Your core idea is true, but such analyses are typically not done because the answer isn't considered relevant. An advocate would argue that the concept of "abusive" is culturally relative, so we must draw the line of abusiveness in a way that avoids disparate impact.
For any point of view on AI, I can probably find a decent number of non technical people who hold that POV. Technical illiteracy is a significant problem imo.

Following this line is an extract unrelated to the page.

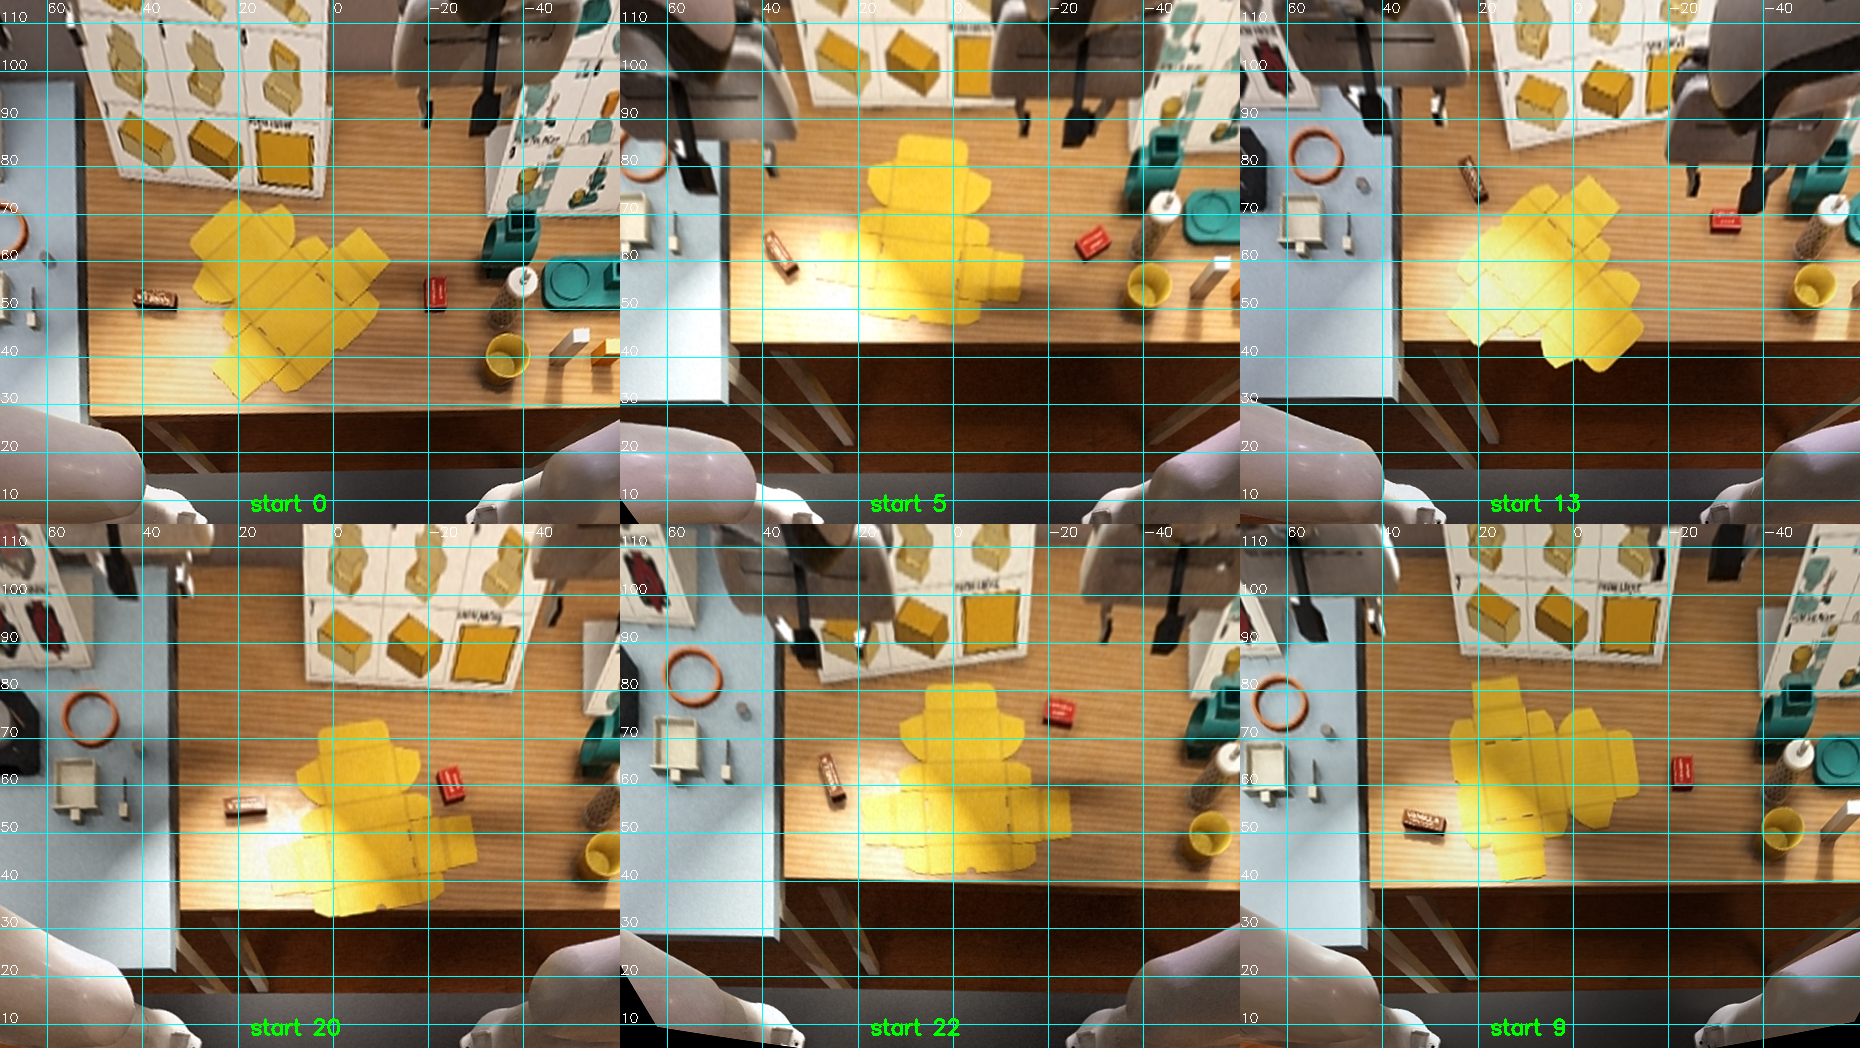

No one would say that they believe in automating ethics if you pin them down and ask them honestly. But lots of institutional speak still talks as that's the goal. Some portion of Nick Bostrom's book effectively argues for something like that, for example.
At this point, each time I read "ethics" I think of someone proselytizing their political ideology in the most obnoxious way possible.
I do have ethics, they're the product of my own analysis and are consistent with my world view in other issues not related to my job. I don't go around telling everyone else how to conduct their lives. If they have their own ethics, good for them. If they don't, I don't care, it's their life.
"Ethical AI" is just another buzzword. Companies are not ethical entities. They exist only to create profit and they will create the maximum amount of profit. Even laws and regulations only factor into it as numbers on a spreadsheet, and any profitable activity will continue as long as it generates maximum profit.
I think the article can serve as a good opinion and an introduction to the subject. Certain ideas seem questionable enough - maybe the matter is inherently more complex than something which can be put in an article.
Does, for example, author argue that something which human can do the machine cannot?
He argues that deep down the goal of the machine is to take decisions in humans contexts. Which by definition only can make sense for a human.
Ofc we can argue about a fictional theoretical human like machine to the point it is undifferentiated from a human... but then we created a human. Not a machine anymore.
It's like failing to see the difference between human and machine. One can argue then there is no difference right now. So?
It's a time-honored discussion if machine can do all a human can. On the other hand, religion also has an associated long-living discussion. If we decide according to our beliefs, we should invent another mechanism - something other than reasoning, because it's not used here - to get to agreement.
1) The author's point. That we don't agree on what's ethical so how can we program it?
2) But also, today's AIs aren't mechanism for understanding and balancing a multitude of interests and requirements. They are effectively pattern recognition machines, matching data with categories (or outcomes or etc). So even if you had some criteria formulated, an AI couldn't really do that. I mean, if you true, unlimited intelligence, you might just say "decide like the US supreme court would" and the might be able to do. But we don't even have something that could remotely be challenged that we.